The sun shone on all of our courses over the past week and it was great to see so many new as well as familiar faces back at Ketteringham. We had a packed Veg Patch day with a good look at crop rotation and successional sowing as well as what you could be planting and harvesting each month of the year. There was lots to do on the Summer Pruning course, with reversion to be removed from variegated shrubs, pruning of early summer flowering shrubs and expert deadheading of roses to be demonstrated. Finally, we had another lovely Peony & Dahlia Day with glorious Norfolk flowers from English Peonies. It wasn’t just about arranging the flowers – everyone went away having learned how to propagate, plant, nurture and cut these wonderful flowers, as well as something of their place in history.
Courses in September are now filling up, and we are particularly pleased to be running the Certificate in Practical Horticulture on both Wednesdays and Saturdays from mid-September.
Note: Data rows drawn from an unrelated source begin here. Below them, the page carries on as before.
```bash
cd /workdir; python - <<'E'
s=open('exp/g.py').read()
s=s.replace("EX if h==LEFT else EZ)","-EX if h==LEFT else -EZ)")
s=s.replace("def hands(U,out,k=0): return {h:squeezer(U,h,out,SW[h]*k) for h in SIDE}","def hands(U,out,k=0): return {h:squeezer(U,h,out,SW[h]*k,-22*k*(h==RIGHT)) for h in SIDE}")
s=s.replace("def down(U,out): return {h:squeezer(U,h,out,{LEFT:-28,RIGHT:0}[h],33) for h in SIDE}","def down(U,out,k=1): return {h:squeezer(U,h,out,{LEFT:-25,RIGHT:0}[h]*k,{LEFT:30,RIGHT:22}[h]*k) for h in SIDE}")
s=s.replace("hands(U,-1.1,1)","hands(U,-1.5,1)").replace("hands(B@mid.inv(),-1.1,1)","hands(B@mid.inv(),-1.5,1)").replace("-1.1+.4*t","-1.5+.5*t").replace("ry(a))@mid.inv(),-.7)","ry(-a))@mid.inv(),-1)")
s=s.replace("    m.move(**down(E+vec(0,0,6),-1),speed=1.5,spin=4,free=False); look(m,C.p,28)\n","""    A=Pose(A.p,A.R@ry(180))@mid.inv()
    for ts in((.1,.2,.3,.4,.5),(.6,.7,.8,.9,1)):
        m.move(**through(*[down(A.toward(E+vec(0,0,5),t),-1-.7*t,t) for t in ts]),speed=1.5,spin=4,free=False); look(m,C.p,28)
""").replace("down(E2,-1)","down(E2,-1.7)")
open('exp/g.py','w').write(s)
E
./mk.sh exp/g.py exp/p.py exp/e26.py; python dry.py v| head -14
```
This is an excellent, highly practical 10-week course which has had great reviews from the first course which started in January and will finish in early August after a lockdown hiatus. We had a mix of interested amateur gardeners, professional gardeners looking for a a qualification and people keen to change their career and get into gardening. All of them have found the course really useful as well as very enjoyable. There are still a few places available on both days if you would like to join us.
Similarly, the very popular Introduction to Garden Design is filling up. It is an 8-week course for which you do not need to have any experience or even any creative skill, just an enthusiasm for learning about garden design, whether for your own garden or for clients.
In the Walled Garden we have been harvesting potatoes, lettuce and kohl rabi and taking lots of semi-ripe cuttings from perennials and shrubs. The greenhouse had begun to empty out but is now filling up again as the cuttings line up on the benches. We have also cut a new border against the south-west wall which we plan to plant over the coming weeks and months using many of the plants we have propagated ourselves. We will undoubtedly be taking cuttings from them to produce more plants on courses over the next year.
Upcoming courses with availability:
Lawn Care & Maintenance 2nd September
What Needs Doing Now 8th September
Introduction to Garden Design (8 week course) 10th September
Composting Made Simple 11th September
The Cutting Garden 15th September
Certificate in Practical Horticulture (10 week course) 16th and 19th September
Botanical and Textural Print Making (6 week course) 28th September
Plant of the Week
Desmodium elegans
Desmodium elegans is a deciduous sub-shrub with trifoliolate leaves and panicles or racemes of small rosy-pink pea-flowers in late summer and autumn. It is part of the Fabaceae (pea) family and grows well in most soils though in colder areas it may require protection from frosts and cold drying winds. The plant was discovered in the Himalayas in 1879 and the name comes from the Greek desmos, a band or chin which refers to the jointed seed pods.